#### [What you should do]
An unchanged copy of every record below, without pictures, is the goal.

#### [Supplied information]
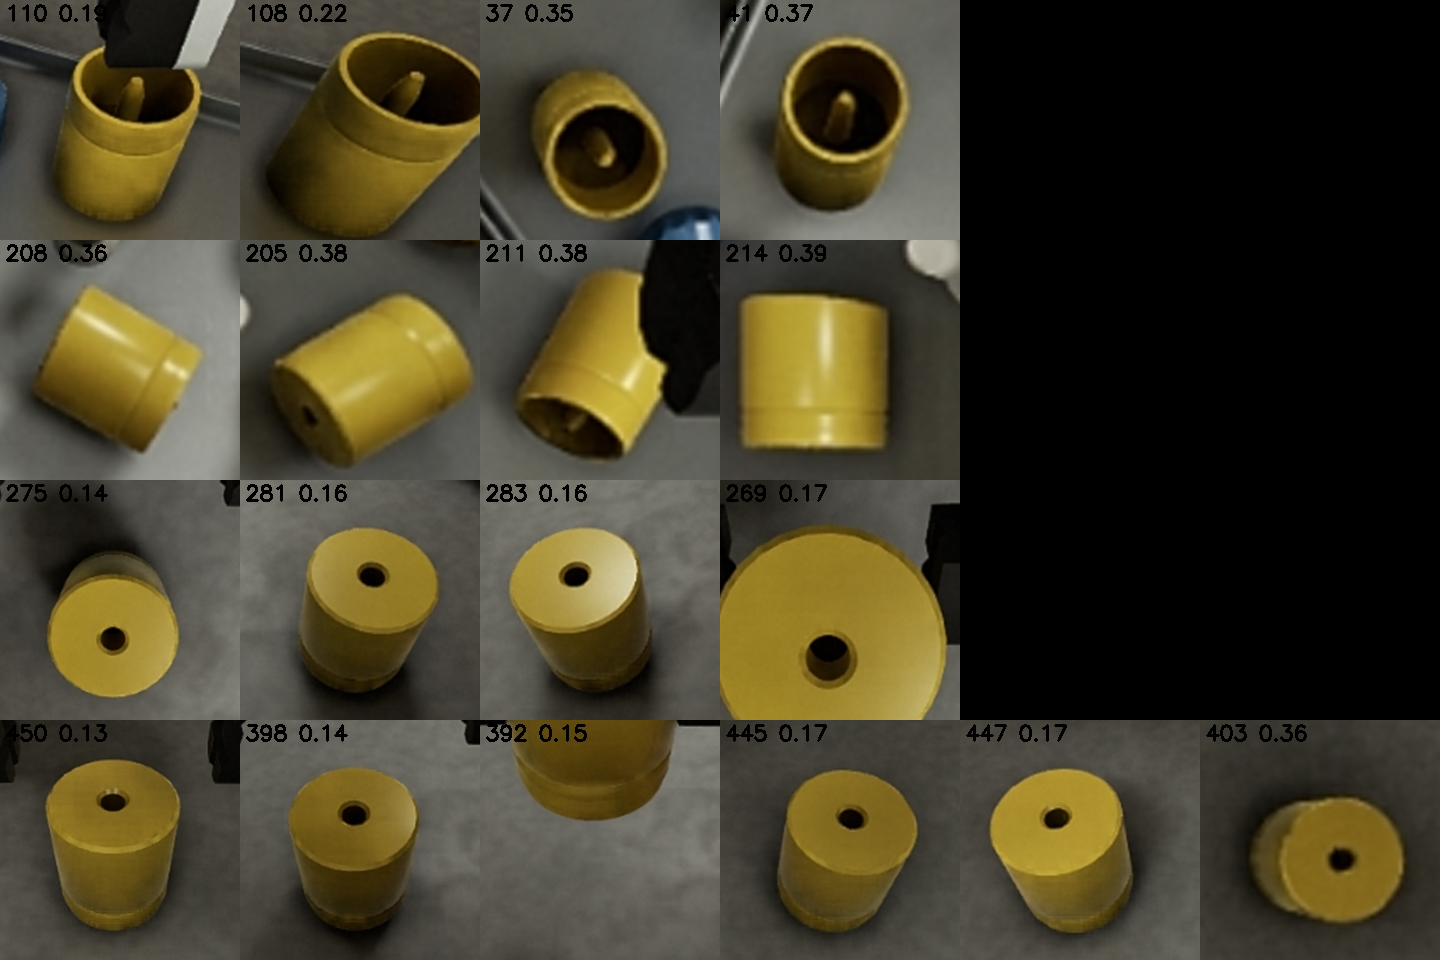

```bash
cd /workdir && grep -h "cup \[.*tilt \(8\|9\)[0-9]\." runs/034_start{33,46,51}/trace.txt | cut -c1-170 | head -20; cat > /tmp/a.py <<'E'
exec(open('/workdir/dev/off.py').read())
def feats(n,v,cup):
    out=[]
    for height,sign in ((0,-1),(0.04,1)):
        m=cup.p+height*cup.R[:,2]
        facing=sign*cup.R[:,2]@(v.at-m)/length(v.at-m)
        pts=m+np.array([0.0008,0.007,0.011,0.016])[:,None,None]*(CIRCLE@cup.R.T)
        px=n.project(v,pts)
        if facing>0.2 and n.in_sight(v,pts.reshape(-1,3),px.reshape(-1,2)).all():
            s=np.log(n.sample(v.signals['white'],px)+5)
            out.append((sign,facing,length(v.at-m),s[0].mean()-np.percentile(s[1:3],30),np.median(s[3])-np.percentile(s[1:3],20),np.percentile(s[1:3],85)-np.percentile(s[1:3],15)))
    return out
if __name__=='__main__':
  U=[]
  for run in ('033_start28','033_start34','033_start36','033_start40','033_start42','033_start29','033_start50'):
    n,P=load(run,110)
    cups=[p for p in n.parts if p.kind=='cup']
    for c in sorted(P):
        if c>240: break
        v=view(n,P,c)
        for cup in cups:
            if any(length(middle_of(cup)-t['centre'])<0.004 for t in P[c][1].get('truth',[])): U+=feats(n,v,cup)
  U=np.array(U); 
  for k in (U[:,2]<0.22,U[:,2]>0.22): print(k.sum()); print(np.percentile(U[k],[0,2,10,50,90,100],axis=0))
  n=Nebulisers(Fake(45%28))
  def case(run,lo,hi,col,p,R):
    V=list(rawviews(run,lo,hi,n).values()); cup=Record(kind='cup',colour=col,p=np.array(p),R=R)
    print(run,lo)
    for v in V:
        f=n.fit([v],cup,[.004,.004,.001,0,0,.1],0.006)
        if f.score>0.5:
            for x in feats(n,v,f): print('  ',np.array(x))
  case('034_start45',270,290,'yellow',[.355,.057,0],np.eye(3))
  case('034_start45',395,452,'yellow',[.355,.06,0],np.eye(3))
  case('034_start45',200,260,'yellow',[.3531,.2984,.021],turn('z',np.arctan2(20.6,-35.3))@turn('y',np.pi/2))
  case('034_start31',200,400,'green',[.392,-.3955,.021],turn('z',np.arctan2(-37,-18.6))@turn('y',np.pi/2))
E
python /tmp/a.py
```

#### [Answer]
```bash
cd /workdir && grep -h "cup \[.*tilt \(8\|9\)[0-9]\." runs/034_start{33,46,51}/trace.txt | cut -c1-170 | head -20; cat > /tmp/a.py <<'E'
exec(open('/workdir/dev/off.py').read())
def feats(n,v,cup):
    out=[]
    for height,sign in ((0,-1),(0.04,1)):
        m=cup.p+height*cup.R[:,2]
        facing=sign*cup.R[:,2]@(v.at-m)/length(v.at-m)
        pts=m+np.array([0.0008,0.007,0.011,0.016])[:,None,None]*(CIRCLE@cup.R.T)
        px=n.project(v,pts)
        if facing>0.2 and n.in_sight(v,pts.reshape(-1,3),px.reshape(-1,2)).all():
            s=np.log(n.sample(v.signals['white'],px)+5)
            out.append((sign,facing,length(v.at-m),s[0].mean()-np.percentile(s[1:3],30),np.median(s[3])-np.percentile(s[1:3],20),np.percentile(s[1:3],85)-np.percentile(s[1:3],15)))
    return out
if __name__=='__main__':
  U=[]
  for run in ('033_start28','033_start34','033_start36','033_start40','033_start42','033_start29','033_start50'):
    n,P=load(run,110)
    cups=[p for p in n.parts if p.kind=='cup']
    for c in sorted(P):
        if c>240: break
        v=view(n,P,c)
        for cup in cups:
            if any(length(middle_of(cup)-t['centre'])<0.004 for t in P[c][1].get('truth',[])): U+=feats(n,v,cup)
  U=np.array(U); 
  for k in (U[:,2]<0.22,U[:,2]>0.22): print(k.sum()); print(np.percentile(U[k],[0,2,10,50,90,100],axis=0))
  n=Nebulisers(Fake(45%28))
  def case(run,lo,hi,col,p,R):
    V=list(rawviews(run,lo,hi,n).values()); cup=Record(kind='cup',colour=col,p=np.array(p),R=R)
    print(run,lo)
    for v in V:
        f=n.fit([v],cup,[.004,.004,.001,0,0,.1],0.006)
        if f.score>0.5:
            for x in feats(n,v,f): print('  ',np.array(x))
  case('034_start45',270,290,'yellow',[.355,.057,0],np.eye(3))
  case('034_start45',395,452,'yellow',[.355,.06,0],np.eye(3))
  case('034_start45',200,260,'yellow',[.3531,.2984,.021],turn('z',np.arctan2(20.6,-35.3))@turn('y',np.pi/2))
  case('034_start31',200,400,'green',[.392,-.3955,.021],turn('z',np.arctan2(-37,-18.6))@turn('y',np.pi/2))
E
python /tmp/a.py
```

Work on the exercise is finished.